You can insist that China copied Starship, but I can’t be bothered to argue. As I’ve said, those who truly understand rockets look at the design philosophy and thought process—not the appearance. You can’t even grasp the differences in external appearance, so to me, your discussions about rockets are on the same level as saying “a car has four wheels.”
You fundamentally don’t understand the difference between a three-stage and a two-stage rocket, nor the difference between a clustered Saturn V and a stick version of Saturn V. Your understanding of the Energia rocket and the Space Shuttle system is also superficial; you mostly fail to comprehend the differences beyond their appearance.

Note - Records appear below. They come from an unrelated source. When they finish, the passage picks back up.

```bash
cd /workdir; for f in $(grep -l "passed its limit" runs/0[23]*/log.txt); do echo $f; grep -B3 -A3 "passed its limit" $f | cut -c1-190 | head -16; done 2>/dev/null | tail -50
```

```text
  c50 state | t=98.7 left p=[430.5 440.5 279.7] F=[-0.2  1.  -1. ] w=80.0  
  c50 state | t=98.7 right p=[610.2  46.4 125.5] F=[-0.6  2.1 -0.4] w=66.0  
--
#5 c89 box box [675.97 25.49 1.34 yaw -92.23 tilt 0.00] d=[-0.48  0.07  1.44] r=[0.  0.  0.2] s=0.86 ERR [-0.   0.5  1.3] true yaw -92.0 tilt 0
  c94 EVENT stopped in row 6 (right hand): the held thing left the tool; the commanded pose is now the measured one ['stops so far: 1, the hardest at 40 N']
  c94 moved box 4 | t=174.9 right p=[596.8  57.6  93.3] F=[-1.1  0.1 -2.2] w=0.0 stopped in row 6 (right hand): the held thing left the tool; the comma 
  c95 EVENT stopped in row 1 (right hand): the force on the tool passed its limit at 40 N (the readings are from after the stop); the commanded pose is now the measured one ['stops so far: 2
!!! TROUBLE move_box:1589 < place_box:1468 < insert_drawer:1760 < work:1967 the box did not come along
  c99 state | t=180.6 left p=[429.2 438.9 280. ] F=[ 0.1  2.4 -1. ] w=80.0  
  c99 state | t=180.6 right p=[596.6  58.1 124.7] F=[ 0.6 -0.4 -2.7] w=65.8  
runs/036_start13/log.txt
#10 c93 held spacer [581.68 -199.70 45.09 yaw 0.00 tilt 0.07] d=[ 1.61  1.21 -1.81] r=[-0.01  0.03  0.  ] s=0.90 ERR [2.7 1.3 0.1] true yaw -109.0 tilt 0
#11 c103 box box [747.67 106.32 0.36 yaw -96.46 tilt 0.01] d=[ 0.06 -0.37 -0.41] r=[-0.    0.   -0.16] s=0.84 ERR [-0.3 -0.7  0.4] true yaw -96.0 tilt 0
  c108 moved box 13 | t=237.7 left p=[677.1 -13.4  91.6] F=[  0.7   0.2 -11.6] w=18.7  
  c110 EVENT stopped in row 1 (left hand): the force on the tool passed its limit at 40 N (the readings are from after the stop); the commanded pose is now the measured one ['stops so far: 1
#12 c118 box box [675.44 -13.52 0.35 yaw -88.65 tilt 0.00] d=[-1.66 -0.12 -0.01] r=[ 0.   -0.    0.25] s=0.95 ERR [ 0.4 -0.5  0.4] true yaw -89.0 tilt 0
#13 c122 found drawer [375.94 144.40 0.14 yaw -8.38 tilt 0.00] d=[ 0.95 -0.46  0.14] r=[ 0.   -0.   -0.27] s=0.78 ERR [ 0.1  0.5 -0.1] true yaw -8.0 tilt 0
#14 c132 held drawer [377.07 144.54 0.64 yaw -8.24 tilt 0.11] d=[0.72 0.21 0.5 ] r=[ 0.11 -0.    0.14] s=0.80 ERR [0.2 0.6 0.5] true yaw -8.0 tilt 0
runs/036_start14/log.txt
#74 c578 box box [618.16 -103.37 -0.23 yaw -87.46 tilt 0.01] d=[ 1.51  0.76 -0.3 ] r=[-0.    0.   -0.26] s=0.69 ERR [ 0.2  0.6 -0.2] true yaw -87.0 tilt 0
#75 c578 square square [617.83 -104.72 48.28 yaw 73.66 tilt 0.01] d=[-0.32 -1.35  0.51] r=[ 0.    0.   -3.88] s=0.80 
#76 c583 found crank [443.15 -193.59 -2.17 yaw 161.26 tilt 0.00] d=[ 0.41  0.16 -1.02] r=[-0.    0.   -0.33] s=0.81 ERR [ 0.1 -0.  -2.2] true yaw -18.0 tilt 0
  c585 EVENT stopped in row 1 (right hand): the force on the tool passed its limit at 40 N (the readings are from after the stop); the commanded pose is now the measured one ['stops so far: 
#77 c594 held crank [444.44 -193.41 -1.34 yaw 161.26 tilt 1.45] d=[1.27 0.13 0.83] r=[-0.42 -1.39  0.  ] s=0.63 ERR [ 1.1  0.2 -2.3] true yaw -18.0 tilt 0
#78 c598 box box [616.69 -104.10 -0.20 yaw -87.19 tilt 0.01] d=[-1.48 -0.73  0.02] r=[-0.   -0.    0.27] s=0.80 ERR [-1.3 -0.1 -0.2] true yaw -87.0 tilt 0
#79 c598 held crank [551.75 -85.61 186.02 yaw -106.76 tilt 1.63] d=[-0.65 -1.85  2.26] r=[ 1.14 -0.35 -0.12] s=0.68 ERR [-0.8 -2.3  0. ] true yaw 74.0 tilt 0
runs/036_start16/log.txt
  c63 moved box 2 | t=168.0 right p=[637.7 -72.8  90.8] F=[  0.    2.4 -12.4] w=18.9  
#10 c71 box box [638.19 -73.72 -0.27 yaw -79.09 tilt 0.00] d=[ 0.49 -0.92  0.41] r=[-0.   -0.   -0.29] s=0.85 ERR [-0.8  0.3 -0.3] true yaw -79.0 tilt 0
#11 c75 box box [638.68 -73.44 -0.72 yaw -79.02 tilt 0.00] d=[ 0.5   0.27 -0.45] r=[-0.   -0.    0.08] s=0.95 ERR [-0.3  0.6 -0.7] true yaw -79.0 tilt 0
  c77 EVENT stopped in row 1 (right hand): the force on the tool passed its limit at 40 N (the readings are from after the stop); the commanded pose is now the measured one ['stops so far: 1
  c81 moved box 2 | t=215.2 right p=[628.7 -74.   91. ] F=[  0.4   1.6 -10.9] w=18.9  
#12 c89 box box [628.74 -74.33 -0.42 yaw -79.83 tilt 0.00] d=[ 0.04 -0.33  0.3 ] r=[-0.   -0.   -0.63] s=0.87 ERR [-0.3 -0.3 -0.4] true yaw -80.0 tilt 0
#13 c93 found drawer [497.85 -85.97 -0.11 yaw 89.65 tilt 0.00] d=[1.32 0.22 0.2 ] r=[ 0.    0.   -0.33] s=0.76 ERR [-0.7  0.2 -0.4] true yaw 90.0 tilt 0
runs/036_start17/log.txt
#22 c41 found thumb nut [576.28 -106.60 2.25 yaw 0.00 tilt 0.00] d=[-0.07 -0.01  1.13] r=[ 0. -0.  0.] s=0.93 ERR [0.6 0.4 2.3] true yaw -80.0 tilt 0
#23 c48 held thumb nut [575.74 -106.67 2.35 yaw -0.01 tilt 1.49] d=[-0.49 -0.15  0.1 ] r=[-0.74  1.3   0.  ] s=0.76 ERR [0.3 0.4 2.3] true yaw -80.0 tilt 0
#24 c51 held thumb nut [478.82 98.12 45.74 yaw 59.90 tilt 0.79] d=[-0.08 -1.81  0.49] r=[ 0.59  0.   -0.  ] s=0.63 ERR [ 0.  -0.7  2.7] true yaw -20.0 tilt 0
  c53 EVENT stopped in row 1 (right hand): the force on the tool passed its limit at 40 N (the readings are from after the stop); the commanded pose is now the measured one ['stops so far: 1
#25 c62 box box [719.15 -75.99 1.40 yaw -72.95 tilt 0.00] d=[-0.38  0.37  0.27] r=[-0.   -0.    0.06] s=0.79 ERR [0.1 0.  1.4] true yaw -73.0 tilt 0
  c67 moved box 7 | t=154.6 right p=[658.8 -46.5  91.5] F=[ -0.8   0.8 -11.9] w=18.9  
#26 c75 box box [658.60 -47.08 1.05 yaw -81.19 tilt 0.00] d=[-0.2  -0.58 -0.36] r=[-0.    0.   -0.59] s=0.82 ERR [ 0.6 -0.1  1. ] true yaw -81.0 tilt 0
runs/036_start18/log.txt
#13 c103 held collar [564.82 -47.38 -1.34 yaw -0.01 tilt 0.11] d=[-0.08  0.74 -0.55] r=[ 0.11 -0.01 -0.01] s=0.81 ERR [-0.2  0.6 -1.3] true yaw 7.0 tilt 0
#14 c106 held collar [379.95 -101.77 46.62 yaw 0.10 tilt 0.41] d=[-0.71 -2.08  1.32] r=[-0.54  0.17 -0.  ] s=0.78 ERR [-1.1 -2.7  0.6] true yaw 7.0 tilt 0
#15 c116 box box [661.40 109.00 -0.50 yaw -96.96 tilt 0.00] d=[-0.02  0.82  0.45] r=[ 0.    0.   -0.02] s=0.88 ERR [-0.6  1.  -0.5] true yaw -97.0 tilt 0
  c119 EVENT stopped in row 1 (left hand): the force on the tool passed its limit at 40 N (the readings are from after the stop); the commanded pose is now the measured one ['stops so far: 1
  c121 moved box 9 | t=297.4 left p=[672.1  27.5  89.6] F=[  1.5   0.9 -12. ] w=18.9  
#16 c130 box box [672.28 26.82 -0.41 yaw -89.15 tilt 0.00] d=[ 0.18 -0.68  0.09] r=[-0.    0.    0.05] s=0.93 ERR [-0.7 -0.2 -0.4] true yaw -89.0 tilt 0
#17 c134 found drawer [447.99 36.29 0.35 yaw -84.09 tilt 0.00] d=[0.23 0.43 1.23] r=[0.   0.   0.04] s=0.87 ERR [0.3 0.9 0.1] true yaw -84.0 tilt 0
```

Not to mention, why does Starship v1’s second stage need 1,200 tons of propellant, while China’s CZ-9’s second stage only carries 600 tons? Only when you understand why CZ-9 is willing to have a second stage with just 600 tons of propellant can you grasp why China’s true top-tier experts do not approve of Starship’s design (the general internal structure of CZ-9 is publicly available and officially endorsed, representing official approval of a small second-stage design).
If you can’t sort through these issues, you will never understand why I say Starship is a poorly designed system.
To put it in perspective: China’s premise for a 100-ton LEO payload is a total launch mass of 4,400 tons. Starship, at 5,000 tons, still hasn’t achieved a 100-ton LEO payload capability.
In other words, literally the largest volume in the world.
In fact, when Saturn V launched Skylab, its payload capability exceeded that of Starship. The concept of Starship’s payload bay volume is an anomaly—it is the volume of a
closed payload bay. Everyone else’s payload bays can open completely. They can launch a single payload that nearly fills the entire bay volume.
You can choose to conflate the volume of a closed payload bay with actual payload deployment capability, but that’s your choice. Unfortunately, that doesn’t change the professional consensus across the entire industry: Starship’s current practical payload capability for general-purpose satellites is effectively zero.